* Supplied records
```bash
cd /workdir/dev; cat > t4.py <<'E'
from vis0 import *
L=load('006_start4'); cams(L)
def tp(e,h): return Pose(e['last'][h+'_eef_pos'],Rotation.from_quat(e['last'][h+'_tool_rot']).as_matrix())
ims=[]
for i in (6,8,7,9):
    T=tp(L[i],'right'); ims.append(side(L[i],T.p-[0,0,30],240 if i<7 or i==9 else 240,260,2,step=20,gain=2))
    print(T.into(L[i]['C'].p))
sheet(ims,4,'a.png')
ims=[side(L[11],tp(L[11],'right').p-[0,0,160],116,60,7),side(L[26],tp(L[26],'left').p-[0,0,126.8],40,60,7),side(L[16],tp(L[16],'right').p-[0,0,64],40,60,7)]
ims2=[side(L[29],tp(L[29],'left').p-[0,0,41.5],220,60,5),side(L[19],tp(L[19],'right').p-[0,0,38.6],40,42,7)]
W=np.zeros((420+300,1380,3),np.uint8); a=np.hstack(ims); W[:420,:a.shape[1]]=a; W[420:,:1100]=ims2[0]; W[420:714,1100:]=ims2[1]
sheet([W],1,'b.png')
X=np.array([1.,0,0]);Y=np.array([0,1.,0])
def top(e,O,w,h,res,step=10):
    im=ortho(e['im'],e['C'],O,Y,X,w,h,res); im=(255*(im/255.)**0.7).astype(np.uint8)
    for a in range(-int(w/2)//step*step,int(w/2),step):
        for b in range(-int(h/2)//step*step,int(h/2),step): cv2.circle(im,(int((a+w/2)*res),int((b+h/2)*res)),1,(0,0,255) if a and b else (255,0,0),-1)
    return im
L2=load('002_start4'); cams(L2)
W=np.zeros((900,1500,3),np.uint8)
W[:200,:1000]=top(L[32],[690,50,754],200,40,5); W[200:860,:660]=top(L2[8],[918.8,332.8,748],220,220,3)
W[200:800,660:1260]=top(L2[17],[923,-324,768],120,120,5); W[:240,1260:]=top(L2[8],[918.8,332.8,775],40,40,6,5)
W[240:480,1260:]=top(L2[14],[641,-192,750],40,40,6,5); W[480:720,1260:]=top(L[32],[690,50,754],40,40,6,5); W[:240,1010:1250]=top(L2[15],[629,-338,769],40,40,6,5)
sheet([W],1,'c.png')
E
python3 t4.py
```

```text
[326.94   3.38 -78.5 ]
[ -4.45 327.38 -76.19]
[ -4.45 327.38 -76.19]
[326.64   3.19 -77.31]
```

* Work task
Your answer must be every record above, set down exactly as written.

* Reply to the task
```bash
cd /workdir/dev; cat > t4.py <<'E'
from vis0 import *
L=load('006_start4'); cams(L)
def tp(e,h): return Pose(e['last'][h+'_eef_pos'],Rotation.from_quat(e['last'][h+'_tool_rot']).as_matrix())
ims=[]
for i in (6,8,7,9):
    T=tp(L[i],'right'); ims.append(side(L[i],T.p-[0,0,30],240 if i<7 or i==9 else 240,260,2,step=20,gain=2))
    print(T.into(L[i]['C'].p))
sheet(ims,4,'a.png')
ims=[side(L[11],tp(L[11],'right').p-[0,0,160],116,60,7),side(L[26],tp(L[26],'left').p-[0,0,126.8],40,60,7),side(L[16],tp(L[16],'right').p-[0,0,64],40,60,7)]
ims2=[side(L[29],tp(L[29],'left').p-[0,0,41.5],220,60,5),side(L[19],tp(L[19],'right').p-[0,0,38.6],40,42,7)]
W=np.zeros((420+300,1380,3),np.uint8); a=np.hstack(ims); W[:420,:a.shape[1]]=a; W[420:,:1100]=ims2[0]; W[420:714,1100:]=ims2[1]
sheet([W],1,'b.png')
X=np.array([1.,0,0]);Y=np.array([0,1.,0])
def top(e,O,w,h,res,step=10):
    im=ortho(e['im'],e['C'],O,Y,X,w,h,res); im=(255*(im/255.)**0.7).astype(np.uint8)
    for a in range(-int(w/2)//step*step,int(w/2),step):
        for b in range(-int(h/2)//step*step,int(h/2),step): cv2.circle(im,(int((a+w/2)*res),int((b+h/2)*res)),1,(0,0,255) if a and b else (255,0,0),-1)
    return im
L2=load('002_start4'); cams(L2)
W=np.zeros((900,1500,3),np.uint8)
W[:200,:1000]=top(L[32],[690,50,754],200,40,5); W[200:860,:660]=top(L2[8],[918.8,332.8,748],220,220,3)
W[200:800,660:1260]=top(L2[17],[923,-324,768],120,120,5); W[:240,1260:]=top(L2[8],[918.8,332.8,775],40,40,6,5)
W[240:480,1260:]=top(L2[14],[641,-192,750],40,40,6,5); W[480:720,1260:]=top(L[32],[690,50,754],40,40,6,5); W[:240,1010:1250]=top(L2[15],[629,-338,769],40,40,6,5)
sheet([W],1,'c.png')
E
python3 t4.py
```

```text
[326.94   3.38 -78.5 ]
[ -4.45 327.38 -76.19]
[ -4.45 327.38 -76.19]
[326.64   3.19 -77.31]
```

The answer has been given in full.